Patrick Bond
Tuesday,
December 5, is a national election in South Africa, as nearly 9,000 councilors
in 284 municipalities seek the support of ten million voters. The African
National Congress (ANC), which since 1994 has won three national, provincial and
local polls with nearly two-thirds of the total vote, will no doubt again be the
big winner. President Thabo Mbeki has campaigned aggressively, attempting to
make up for the extremely uncharismatic nature of the party’s mayoral
candidates.
Tellingly,
growing popular alienation from the ruling party has forced the ANC campaign to
the Left, especially in relation to low-income citizen demands for access to
basic services. Services comprise the single biggest issue in these elections,
with billboards and full-page advertisements by the ANC and its two main
opponents offering new policies and better implementation in the delivery of
water, sanitation, electricity, roads, healthcare and other state aid.
The
official opposition is the Democratic Alliance (DA), a recent merger of the
liberal Democratic Party and the former apartheid-promoting Nationalist Party.
The latter controls the Western Cape province and its majority "coloured"

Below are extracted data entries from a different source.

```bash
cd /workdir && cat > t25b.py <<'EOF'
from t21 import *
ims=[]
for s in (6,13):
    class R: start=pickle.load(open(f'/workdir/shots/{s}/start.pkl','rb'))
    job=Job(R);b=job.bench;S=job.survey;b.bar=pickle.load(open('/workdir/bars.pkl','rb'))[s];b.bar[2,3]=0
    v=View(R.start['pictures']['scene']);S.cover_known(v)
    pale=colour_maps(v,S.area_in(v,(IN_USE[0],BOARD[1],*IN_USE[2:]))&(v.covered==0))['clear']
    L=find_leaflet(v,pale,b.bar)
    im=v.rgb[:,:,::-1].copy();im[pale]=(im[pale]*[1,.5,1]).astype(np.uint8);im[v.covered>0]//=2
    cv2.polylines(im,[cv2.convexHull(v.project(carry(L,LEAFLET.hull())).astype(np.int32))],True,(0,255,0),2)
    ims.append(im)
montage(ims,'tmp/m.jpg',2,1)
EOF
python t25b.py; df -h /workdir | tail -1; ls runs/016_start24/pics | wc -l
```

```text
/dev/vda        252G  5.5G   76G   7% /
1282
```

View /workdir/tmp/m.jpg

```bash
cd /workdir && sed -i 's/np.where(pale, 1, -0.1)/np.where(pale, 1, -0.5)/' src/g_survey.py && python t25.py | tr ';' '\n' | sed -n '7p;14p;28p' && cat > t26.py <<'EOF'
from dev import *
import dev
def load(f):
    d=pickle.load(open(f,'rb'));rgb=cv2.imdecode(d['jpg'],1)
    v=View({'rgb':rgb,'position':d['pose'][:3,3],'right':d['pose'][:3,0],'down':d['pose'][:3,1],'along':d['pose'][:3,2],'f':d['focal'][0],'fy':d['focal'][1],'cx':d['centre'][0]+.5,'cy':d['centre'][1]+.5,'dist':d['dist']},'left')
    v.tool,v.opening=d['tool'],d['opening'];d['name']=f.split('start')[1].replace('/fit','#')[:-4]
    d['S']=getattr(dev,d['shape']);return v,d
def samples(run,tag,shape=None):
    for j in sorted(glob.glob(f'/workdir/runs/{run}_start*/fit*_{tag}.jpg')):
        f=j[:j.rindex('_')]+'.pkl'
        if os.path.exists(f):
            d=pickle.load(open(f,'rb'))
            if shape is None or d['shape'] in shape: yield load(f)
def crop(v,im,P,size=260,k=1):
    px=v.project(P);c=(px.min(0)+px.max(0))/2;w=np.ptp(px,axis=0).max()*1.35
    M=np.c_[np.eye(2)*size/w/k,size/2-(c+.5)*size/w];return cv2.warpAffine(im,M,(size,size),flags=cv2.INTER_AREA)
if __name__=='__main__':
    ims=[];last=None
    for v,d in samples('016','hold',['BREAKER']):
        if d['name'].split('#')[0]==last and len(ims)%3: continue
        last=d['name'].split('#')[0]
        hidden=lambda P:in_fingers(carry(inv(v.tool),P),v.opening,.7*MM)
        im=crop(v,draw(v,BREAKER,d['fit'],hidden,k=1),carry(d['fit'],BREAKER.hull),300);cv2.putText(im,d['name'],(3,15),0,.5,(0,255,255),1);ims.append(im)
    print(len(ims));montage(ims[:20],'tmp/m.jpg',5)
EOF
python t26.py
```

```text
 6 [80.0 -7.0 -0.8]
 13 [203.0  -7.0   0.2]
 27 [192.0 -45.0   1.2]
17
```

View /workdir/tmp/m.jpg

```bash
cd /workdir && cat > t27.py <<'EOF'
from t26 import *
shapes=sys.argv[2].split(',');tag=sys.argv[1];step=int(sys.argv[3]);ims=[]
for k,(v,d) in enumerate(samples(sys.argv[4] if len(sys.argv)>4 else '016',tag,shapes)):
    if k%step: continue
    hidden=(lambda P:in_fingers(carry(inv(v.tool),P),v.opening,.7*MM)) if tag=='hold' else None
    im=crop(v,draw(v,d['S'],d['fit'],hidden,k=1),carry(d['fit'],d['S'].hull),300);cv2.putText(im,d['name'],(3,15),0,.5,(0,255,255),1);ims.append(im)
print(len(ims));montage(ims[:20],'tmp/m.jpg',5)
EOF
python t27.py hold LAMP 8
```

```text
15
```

(mixed-race) population, which has voted for the former oppressors for fear of
losing second-class privileges to black Africans. But everywhere else in
suburban South Africa, the Democratic Party threatened the Nationalists with
oblivion, as disgruntled white voters came to view its youthful leader, Tony
Leon, as a far more effective lobbyist on their behalf than the lacklustre party
led during most of the 1990s by FW de Klerk, and since then by non-entities.
Together,
the two white-oriented parties polled less than 20% of the national vote in the
last election, but will do far better this year now that their alliance allows
them to concentrate resources not on picking off each other’s natural
constituents, but instead on seeking more coloured, Indian, and even African
votes. It is quite likely that the DA will win the crucial race for mayor of
Cape Town, on a strongly populist platform aimed mainly at the coloured working
class, but it is not expected to take any other major municipalities outside the
Western Cape.
Likewise,
the Inkatha Freedom Party of Chief Mangosuthu Buthelezi is regionally grounded,
in rural areas of KwaZulu-Natal province. But not even strong loyalty
amongst the country’s largest ethnic group (Zulus) will lift Inkatha much above
5% of the national share of votes. The Inkatha bid to win control the country’s
second largest city, Durban, will fail, thanks to the ANC’s popularity amongst
the urban proletariat.
The
other small opposition parties polling 0.5-2% include two with leftwing
inclinations–the Pan Africanist Congress and Azanian Peoples Organisation–and
two centre-right groups (United Democratic Movement and African Christian
Democratic Party). Finally, in at least a half-dozen sites of municipal
struggle, explicitly leftist independents are running for council positions in
black townships, with fairly good prospects of unseating ANC candidates here and
there.
The
main ANC fear is apathy, since the previous municipal elections attracted less
than half the eligible voters to the poll, and most black township voters are
objectively worse off in socio-economic terms than in 1994. The main cause of
ongoing decay in living standards is structural, as South Africa continues to
suffer under neoliberal economic development policies designed in part by
visiting World Bank missions. As a result, intense grievances by low-income
people regularly take the form of local demonstrations and even riots, with ANC
councilors at the unhappy intersection of fiscal austerity and social protest.
But
six weeks ago, Thabo Mbeki authorised the ruling party’s campaign committee to
change course from prevailing municipal practice, quite radically. The ANC now
unequivocally promotes a universal "lifeline" supply of free basic
services, following a six-year period in which unaffordable tariffs and services
cut-offs wreaked disaster in many poor areas.
To
illustrate the importance of the change, a national policy definition of the
word lifeline drafted by bureaucrats in 1994 had called for water to be priced
so as to cover operating and maintenance costs, on the grounds that "It
is… not equitable for any community to expect not to have to pay for the
recurring costs of their services."
However,
as a result of worsening poverty in both urban and rural areas, this definition
proved self-destructive. By cutting off services to households– and in some
cases, entire townships–which couldn’t pay the full recurrent cost of water or
electricity, vast unanticipated expenses emerged, such as the millions of rands
spent by the KwaZulu-Natal health department trying unsuccessfully to contain
6,000 cases of cholera (and three dozen fatalities) since an August outbreak.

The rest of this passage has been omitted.